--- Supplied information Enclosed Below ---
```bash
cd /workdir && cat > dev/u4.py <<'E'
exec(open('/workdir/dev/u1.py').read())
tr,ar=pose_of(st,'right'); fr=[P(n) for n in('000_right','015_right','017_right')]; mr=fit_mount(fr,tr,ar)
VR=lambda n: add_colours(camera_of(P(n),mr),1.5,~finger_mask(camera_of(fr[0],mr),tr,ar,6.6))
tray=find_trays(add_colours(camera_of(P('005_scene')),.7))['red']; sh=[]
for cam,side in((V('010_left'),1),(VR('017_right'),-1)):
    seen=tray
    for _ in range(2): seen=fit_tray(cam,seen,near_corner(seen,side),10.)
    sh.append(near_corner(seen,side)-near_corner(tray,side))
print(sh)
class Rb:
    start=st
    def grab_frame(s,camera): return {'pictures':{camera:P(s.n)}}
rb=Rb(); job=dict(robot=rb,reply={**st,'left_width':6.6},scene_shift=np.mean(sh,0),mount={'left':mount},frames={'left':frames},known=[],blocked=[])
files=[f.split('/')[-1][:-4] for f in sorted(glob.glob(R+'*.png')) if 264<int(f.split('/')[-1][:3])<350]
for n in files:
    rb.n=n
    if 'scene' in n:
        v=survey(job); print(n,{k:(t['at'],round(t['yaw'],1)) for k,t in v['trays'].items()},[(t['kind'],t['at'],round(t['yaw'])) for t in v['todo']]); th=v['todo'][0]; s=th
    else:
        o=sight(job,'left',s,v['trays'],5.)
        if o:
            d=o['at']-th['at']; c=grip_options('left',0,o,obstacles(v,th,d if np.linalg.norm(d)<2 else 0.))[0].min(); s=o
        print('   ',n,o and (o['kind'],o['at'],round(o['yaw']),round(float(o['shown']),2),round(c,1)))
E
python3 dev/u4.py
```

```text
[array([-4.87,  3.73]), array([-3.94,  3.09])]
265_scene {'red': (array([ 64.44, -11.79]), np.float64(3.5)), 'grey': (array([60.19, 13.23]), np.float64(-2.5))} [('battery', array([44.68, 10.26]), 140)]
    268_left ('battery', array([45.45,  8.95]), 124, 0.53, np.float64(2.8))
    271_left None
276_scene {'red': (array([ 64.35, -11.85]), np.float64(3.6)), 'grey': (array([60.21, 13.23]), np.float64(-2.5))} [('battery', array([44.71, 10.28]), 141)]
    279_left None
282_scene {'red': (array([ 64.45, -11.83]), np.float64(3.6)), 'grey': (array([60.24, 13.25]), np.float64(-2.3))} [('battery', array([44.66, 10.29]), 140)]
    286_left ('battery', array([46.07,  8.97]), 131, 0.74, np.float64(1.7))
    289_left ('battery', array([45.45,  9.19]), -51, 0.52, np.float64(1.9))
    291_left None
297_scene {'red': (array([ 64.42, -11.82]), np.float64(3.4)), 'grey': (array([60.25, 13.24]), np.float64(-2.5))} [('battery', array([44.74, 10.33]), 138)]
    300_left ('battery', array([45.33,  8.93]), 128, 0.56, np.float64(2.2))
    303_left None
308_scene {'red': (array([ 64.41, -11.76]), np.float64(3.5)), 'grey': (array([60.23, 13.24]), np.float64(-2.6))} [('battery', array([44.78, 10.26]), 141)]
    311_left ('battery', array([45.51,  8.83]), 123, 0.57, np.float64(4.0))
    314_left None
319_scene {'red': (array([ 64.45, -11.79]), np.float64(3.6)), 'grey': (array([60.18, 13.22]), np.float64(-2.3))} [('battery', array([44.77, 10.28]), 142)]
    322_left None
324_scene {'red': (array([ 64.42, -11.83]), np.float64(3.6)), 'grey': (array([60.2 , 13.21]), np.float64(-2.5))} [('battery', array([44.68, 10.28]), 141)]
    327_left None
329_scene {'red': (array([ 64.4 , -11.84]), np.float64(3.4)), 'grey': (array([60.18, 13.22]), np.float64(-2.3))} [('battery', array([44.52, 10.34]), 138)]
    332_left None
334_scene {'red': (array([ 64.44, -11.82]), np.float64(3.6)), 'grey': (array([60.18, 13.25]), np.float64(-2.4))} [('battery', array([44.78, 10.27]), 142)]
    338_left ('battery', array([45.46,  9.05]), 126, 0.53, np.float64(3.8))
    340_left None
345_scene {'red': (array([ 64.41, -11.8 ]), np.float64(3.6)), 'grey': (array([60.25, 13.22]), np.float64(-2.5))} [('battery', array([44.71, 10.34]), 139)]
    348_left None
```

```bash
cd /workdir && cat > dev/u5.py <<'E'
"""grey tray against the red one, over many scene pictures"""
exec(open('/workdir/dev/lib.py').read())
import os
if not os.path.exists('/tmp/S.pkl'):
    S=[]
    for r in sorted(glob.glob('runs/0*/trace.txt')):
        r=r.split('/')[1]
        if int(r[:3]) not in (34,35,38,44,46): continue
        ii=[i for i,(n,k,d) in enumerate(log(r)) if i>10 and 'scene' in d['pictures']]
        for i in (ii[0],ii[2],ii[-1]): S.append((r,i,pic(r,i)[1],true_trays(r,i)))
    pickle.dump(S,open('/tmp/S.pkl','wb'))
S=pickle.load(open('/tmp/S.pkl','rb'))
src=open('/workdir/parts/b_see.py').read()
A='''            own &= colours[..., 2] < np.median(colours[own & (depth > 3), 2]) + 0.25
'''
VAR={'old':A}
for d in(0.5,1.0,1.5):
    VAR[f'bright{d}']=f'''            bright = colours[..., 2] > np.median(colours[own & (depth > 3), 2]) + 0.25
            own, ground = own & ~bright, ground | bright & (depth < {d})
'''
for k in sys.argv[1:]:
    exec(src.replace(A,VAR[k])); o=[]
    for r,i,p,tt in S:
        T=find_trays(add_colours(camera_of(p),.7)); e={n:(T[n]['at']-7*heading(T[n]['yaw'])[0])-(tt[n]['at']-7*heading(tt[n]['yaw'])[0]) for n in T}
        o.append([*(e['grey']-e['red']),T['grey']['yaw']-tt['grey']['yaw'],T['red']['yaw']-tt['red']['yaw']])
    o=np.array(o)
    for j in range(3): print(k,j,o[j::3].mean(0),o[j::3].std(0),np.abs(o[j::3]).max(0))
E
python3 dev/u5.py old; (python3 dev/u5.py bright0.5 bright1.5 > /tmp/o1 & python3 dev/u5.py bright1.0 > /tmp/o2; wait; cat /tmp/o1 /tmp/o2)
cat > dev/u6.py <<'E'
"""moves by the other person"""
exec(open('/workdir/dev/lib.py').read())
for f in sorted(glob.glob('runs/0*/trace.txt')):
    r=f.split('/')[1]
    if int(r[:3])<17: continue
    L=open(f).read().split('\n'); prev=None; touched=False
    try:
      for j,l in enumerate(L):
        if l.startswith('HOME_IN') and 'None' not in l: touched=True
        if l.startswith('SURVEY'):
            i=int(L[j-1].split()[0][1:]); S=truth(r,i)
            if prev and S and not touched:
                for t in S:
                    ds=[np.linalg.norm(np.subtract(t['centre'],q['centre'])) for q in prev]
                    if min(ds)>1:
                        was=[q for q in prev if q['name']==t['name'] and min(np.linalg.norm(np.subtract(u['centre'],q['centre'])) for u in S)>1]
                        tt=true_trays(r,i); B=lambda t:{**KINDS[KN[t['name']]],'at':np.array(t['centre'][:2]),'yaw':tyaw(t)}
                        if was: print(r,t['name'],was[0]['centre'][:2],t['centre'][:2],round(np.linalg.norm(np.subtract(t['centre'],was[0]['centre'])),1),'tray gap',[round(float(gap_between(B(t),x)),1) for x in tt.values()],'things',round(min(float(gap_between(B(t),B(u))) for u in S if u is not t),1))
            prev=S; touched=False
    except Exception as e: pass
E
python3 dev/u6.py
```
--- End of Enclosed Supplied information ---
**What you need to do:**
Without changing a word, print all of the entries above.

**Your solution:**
```bash
cd /workdir && cat > dev/u4.py <<'E'
exec(open('/workdir/dev/u1.py').read())
tr,ar=pose_of(st,'right'); fr=[P(n) for n in('000_right','015_right','017_right')]; mr=fit_mount(fr,tr,ar)
VR=lambda n: add_colours(camera_of(P(n),mr),1.5,~finger_mask(camera_of(fr[0],mr),tr,ar,6.6))
tray=find_trays(add_colours(camera_of(P('005_scene')),.7))['red']; sh=[]
for cam,side in((V('010_left'),1),(VR('017_right'),-1)):
    seen=tray
    for _ in range(2): seen=fit_tray(cam,seen,near_corner(seen,side),10.)
    sh.append(near_corner(seen,side)-near_corner(tray,side))
print(sh)
class Rb:
    start=st
    def grab_frame(s,camera): return {'pictures':{camera:P(s.n)}}
rb=Rb(); job=dict(robot=rb,reply={**st,'left_width':6.6},scene_shift=np.mean(sh,0),mount={'left':mount},frames={'left':frames},known=[],blocked=[])
files=[f.split('/')[-1][:-4] for f in sorted(glob.glob(R+'*.png')) if 264<int(f.split('/')[-1][:3])<350]
for n in files:
    rb.n=n
    if 'scene' in n:
        v=survey(job); print(n,{k:(t['at'],round(t['yaw'],1)) for k,t in v['trays'].items()},[(t['kind'],t['at'],round(t['yaw'])) for t in v['todo']]); th=v['todo'][0]; s=th
    else:
        o=sight(job,'left',s,v['trays'],5.)
        if o:
            d=o['at']-th['at']; c=grip_options('left',0,o,obstacles(v,th,d if np.linalg.norm(d)<2 else 0.))[0].min(); s=o
        print('   ',n,o and (o['kind'],o['at'],round(o['yaw']),round(float(o['shown']),2),round(c,1)))
E
python3 dev/u4.py
```

```text
[array([-4.87,  3.73]), array([-3.94,  3.09])]
265_scene {'red': (array([ 64.44, -11.79]), np.float64(3.5)), 'grey': (array([60.19, 13.23]), np.float64(-2.5))} [('battery', array([44.68, 10.26]), 140)]
    268_left ('battery', array([45.45,  8.95]), 124, 0.53, np.float64(2.8))
    271_left None
276_scene {'red': (array([ 64.35, -11.85]), np.float64(3.6)), 'grey': (array([60.21, 13.23]), np.float64(-2.5))} [('battery', array([44.71, 10.28]), 141)]
    279_left None
282_scene {'red': (array([ 64.45, -11.83]), np.float64(3.6)), 'grey': (array([60.24, 13.25]), np.float64(-2.3))} [('battery', array([44.66, 10.29]), 140)]
    286_left ('battery', array([46.07,  8.97]), 131, 0.74, np.float64(1.7))
    289_left ('battery', array([45.45,  9.19]), -51, 0.52, np.float64(1.9))
    291_left None
297_scene {'red': (array([ 64.42, -11.82]), np.float64(3.4)), 'grey': (array([60.25, 13.24]), np.float64(-2.5))} [('battery', array([44.74, 10.33]), 138)]
    300_left ('battery', array([45.33,  8.93]), 128, 0.56, np.float64(2.2))
    303_left None
308_scene {'red': (array([ 64.41, -11.76]), np.float64(3.5)), 'grey': (array([60.23, 13.24]), np.float64(-2.6))} [('battery', array([44.78, 10.26]), 141)]
    311_left ('battery', array([45.51,  8.83]), 123, 0.57, np.float64(4.0))
    314_left None
319_scene {'red': (array([ 64.45, -11.79]), np.float64(3.6)), 'grey': (array([60.18, 13.22]), np.float64(-2.3))} [('battery', array([44.77, 10.28]), 142)]
    322_left None
324_scene {'red': (array([ 64.42, -11.83]), np.float64(3.6)), 'grey': (array([60.2 , 13.21]), np.float64(-2.5))} [('battery', array([44.68, 10.28]), 141)]
    327_left None
329_scene {'red': (array([ 64.4 , -11.84]), np.float64(3.4)), 'grey': (array([60.18, 13.22]), np.float64(-2.3))} [('battery', array([44.52, 10.34]), 138)]
    332_left None
334_scene {'red': (array([ 64.44, -11.82]), np.float64(3.6)), 'grey': (array([60.18, 13.25]), np.float64(-2.4))} [('battery', array([44.78, 10.27]), 142)]
    338_left ('battery', array([45.46,  9.05]), 126, 0.53, np.float64(3.8))
    340_left None
345_scene {'red': (array([ 64.41, -11.8 ]), np.float64(3.6)), 'grey': (array([60.25, 13.22]), np.float64(-2.5))} [('battery', array([44.71, 10.34]), 139)]
    348_left None
```

```bash
cd /workdir && cat > dev/u5.py <<'E'
"""grey tray against the red one, over many scene pictures"""
exec(open('/workdir/dev/lib.py').read())
import os
if not os.path.exists('/tmp/S.pkl'):
    S=[]
    for r in sorted(glob.glob('runs/0*/trace.txt')):
        r=r.split('/')[1]
        if int(r[:3]) not in (34,35,38,44,46): continue
        ii=[i for i,(n,k,d) in enumerate(log(r)) if i>10 and 'scene' in d['pictures']]
        for i in (ii[0],ii[2],ii[-1]): S.append((r,i,pic(r,i)[1],true_trays(r,i)))
    pickle.dump(S,open('/tmp/S.pkl','wb'))
S=pickle.load(open('/tmp/S.pkl','rb'))
src=open('/workdir/parts/b_see.py').read()
A='''            own &= colours[..., 2] < np.median(colours[own & (depth > 3), 2]) + 0.25
'''
VAR={'old':A}
for d in(0.5,1.0,1.5):
    VAR[f'bright{d}']=f'''            bright = colours[..., 2] > np.median(colours[own & (depth > 3), 2]) + 0.25
            own, ground = own & ~bright, ground | bright & (depth < {d})
'''
for k in sys.argv[1:]:
    exec(src.replace(A,VAR[k])); o=[]
    for r,i,p,tt in S:
        T=find_trays(add_colours(camera_of(p),.7)); e={n:(T[n]['at']-7*heading(T[n]['yaw'])[0])-(tt[n]['at']-7*heading(tt[n]['yaw'])[0]) for n in T}
        o.append([*(e['grey']-e['red']),T['grey']['yaw']-tt['grey']['yaw'],T['red']['yaw']-tt['red']['yaw']])
    o=np.array(o)
    for j in range(3): print(k,j,o[j::3].mean(0),o[j::3].std(0),np.abs(o[j::3]).max(0))
E
python3 dev/u5.py old; (python3 dev/u5.py bright0.5 bright1.5 > /tmp/o1 & python3 dev/u5.py bright1.0 > /tmp/o2; wait; cat /tmp/o1 /tmp/o2)
cat > dev/u6.py <<'E'
"""moves by the other person"""
exec(open('/workdir/dev/lib.py').read())
for f in sorted(glob.glob('runs/0*/trace.txt')):
    r=f.split('/')[1]
    if int(r[:3])<17: continue
    L=open(f).read().split('\n'); prev=None; touched=False
    try:
      for j,l in enumerate(L):
        if l.startswith('HOME_IN') and 'None' not in l: touched=True
        if l.startswith('SURVEY'):
            i=int(L[j-1].split()[0][1:]); S=truth(r,i)
            if prev and S and not touched:
                for t in S:
                    ds=[np.linalg.norm(np.subtract(t['centre'],q['centre'])) for q in prev]
                    if min(ds)>1:
                        was=[q for q in prev if q['name']==t['name'] and min(np.linalg.norm(np.subtract(u['centre'],q['centre'])) for u in S)>1]
                        tt=true_trays(r,i); B=lambda t:{**KINDS[KN[t['name']]],'at':np.array(t['centre'][:2]),'yaw':tyaw(t)}
                        if was: print(r,t['name'],was[0]['centre'][:2],t['centre'][:2],round(np.linalg.norm(np.subtract(t['centre'],was[0]['centre'])),1),'tray gap',[round(float(gap_between(B(t),x)),1) for x in tt.values()],'things',round(min(float(gap_between(B(t),B(u))) for u in S if u is not t),1))
            prev=S; touched=False
    except Exception as e: pass
E
python3 dev/u6.py
```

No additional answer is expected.